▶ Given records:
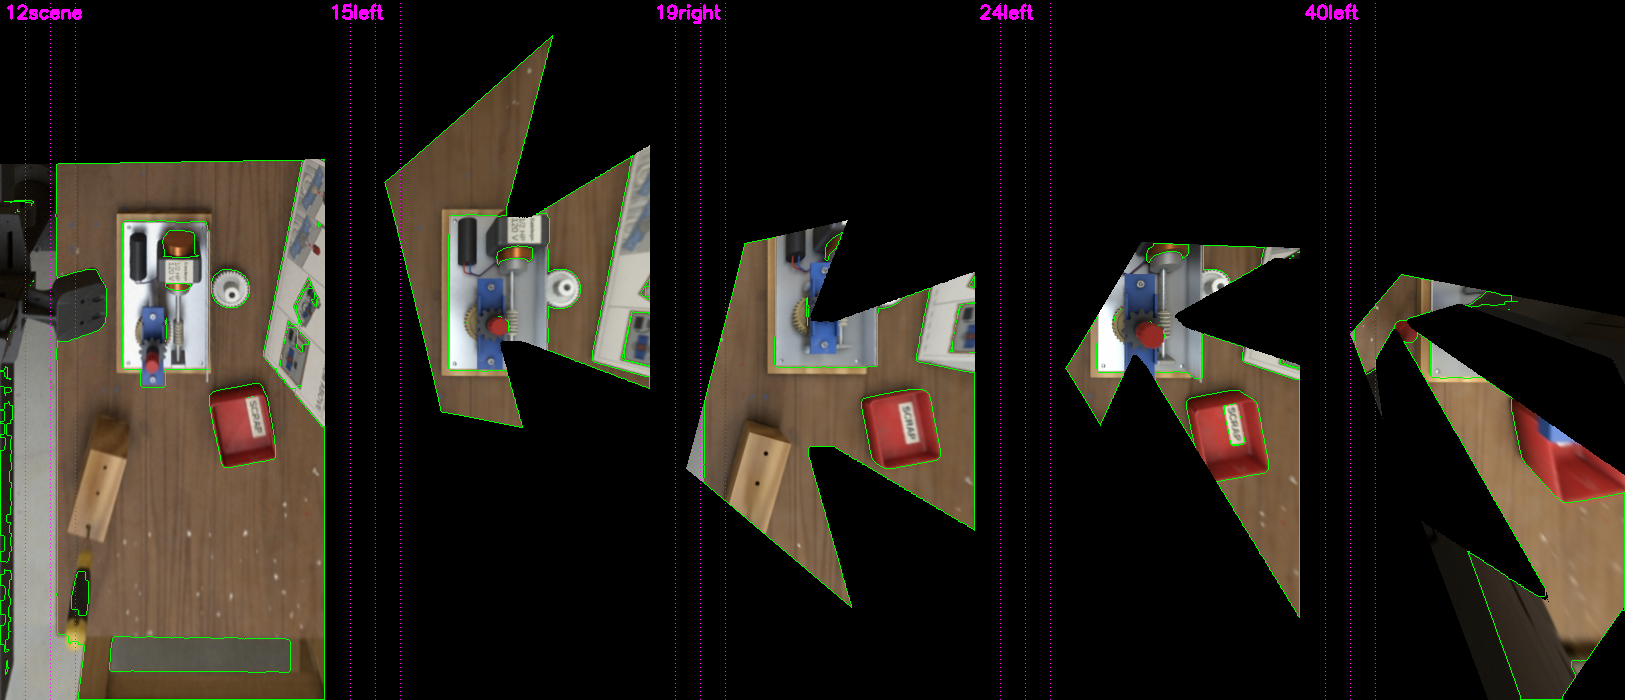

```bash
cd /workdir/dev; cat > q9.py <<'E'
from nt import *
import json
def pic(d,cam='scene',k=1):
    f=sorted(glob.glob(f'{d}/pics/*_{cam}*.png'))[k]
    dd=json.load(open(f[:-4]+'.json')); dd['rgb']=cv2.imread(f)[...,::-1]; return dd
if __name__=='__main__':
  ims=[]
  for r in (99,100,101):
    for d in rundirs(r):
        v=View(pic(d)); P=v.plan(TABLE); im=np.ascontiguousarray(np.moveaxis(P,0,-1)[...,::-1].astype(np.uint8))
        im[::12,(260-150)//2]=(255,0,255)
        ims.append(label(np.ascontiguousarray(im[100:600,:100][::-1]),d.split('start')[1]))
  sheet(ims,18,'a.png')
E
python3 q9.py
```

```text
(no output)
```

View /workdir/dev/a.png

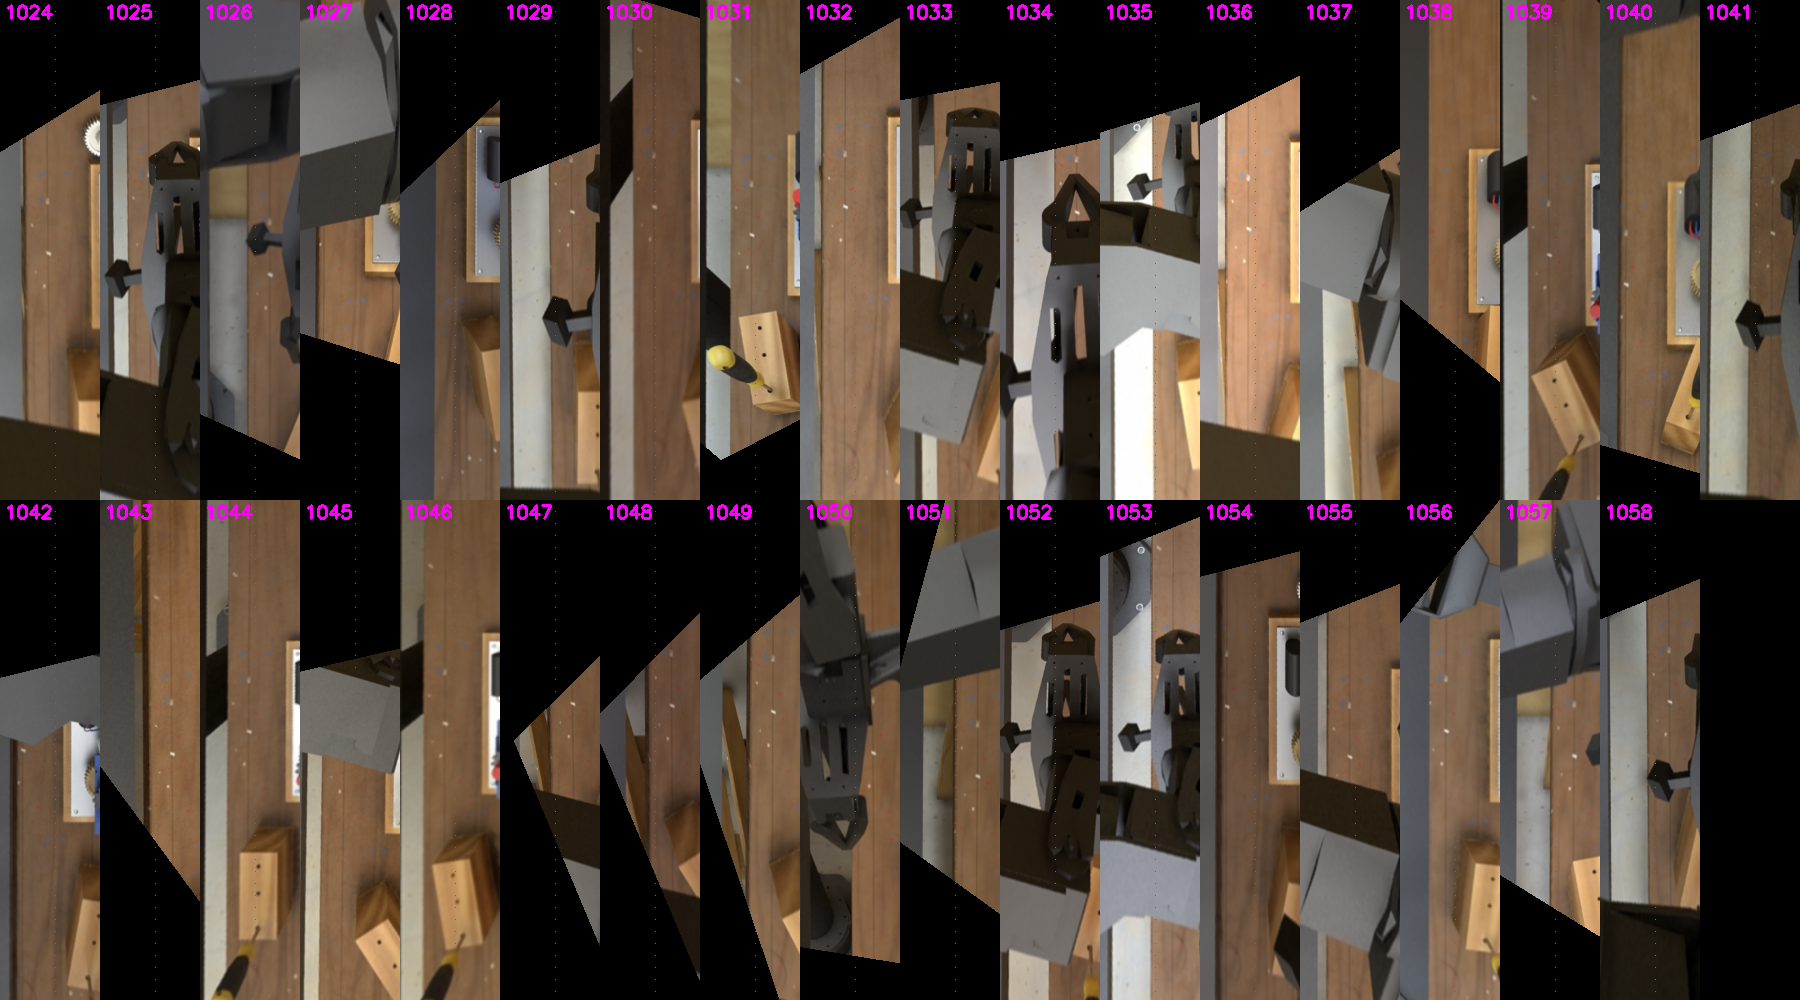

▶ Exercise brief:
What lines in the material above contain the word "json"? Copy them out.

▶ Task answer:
import json
    dd=json.load(open(f[:-4]+'.json')); dd['rgb']=cv2.imread(f)[...,::-1]; return dd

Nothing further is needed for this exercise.